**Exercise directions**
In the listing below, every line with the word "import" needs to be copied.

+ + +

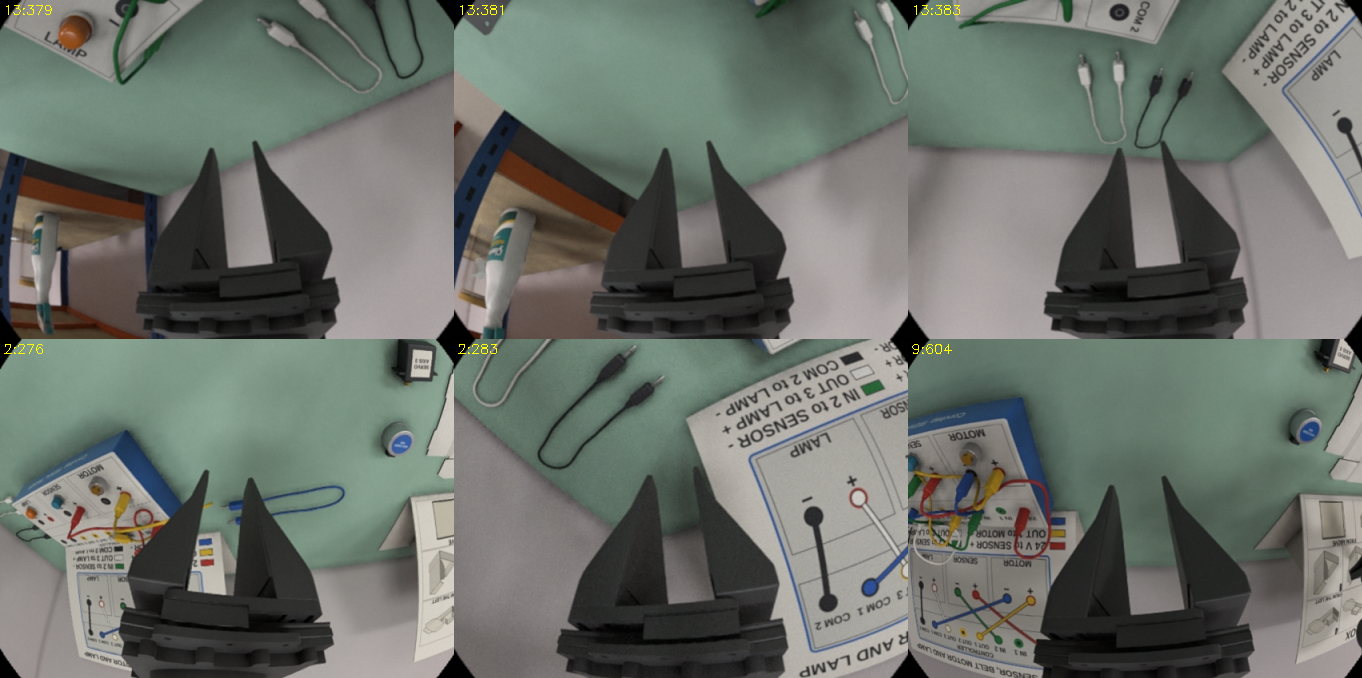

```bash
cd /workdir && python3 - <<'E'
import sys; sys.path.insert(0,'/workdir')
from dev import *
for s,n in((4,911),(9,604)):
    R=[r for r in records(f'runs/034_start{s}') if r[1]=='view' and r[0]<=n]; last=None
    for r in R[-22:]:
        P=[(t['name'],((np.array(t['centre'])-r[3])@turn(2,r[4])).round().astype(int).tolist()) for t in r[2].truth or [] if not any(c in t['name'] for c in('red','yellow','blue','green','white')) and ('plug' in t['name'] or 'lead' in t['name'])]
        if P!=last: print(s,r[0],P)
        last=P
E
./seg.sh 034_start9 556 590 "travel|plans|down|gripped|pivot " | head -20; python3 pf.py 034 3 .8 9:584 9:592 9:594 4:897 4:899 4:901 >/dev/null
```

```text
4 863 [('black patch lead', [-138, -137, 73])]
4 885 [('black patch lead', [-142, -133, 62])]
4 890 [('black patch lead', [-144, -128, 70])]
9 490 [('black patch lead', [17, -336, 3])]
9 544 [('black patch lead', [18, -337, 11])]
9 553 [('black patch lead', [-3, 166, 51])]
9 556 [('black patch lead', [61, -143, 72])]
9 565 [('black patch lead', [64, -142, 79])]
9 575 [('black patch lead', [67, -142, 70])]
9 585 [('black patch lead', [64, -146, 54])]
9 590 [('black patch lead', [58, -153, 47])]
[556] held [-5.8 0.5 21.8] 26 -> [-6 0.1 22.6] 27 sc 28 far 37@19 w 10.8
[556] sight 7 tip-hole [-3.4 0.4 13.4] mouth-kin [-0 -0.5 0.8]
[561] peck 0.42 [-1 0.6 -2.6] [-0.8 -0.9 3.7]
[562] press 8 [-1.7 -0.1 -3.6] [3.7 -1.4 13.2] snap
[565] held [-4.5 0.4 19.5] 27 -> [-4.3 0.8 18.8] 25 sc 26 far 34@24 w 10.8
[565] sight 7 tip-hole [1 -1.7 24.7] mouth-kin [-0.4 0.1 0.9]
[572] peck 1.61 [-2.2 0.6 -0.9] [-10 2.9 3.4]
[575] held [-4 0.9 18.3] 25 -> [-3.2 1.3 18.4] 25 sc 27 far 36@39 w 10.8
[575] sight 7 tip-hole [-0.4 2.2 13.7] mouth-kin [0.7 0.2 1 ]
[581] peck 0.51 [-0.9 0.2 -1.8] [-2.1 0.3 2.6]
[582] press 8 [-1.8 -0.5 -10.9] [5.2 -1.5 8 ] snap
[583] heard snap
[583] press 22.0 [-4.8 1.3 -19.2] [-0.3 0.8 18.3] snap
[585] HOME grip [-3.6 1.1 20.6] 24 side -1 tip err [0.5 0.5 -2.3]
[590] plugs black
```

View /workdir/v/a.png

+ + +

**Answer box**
import sys; sys.path.insert(0,'/workdir')
from dev import *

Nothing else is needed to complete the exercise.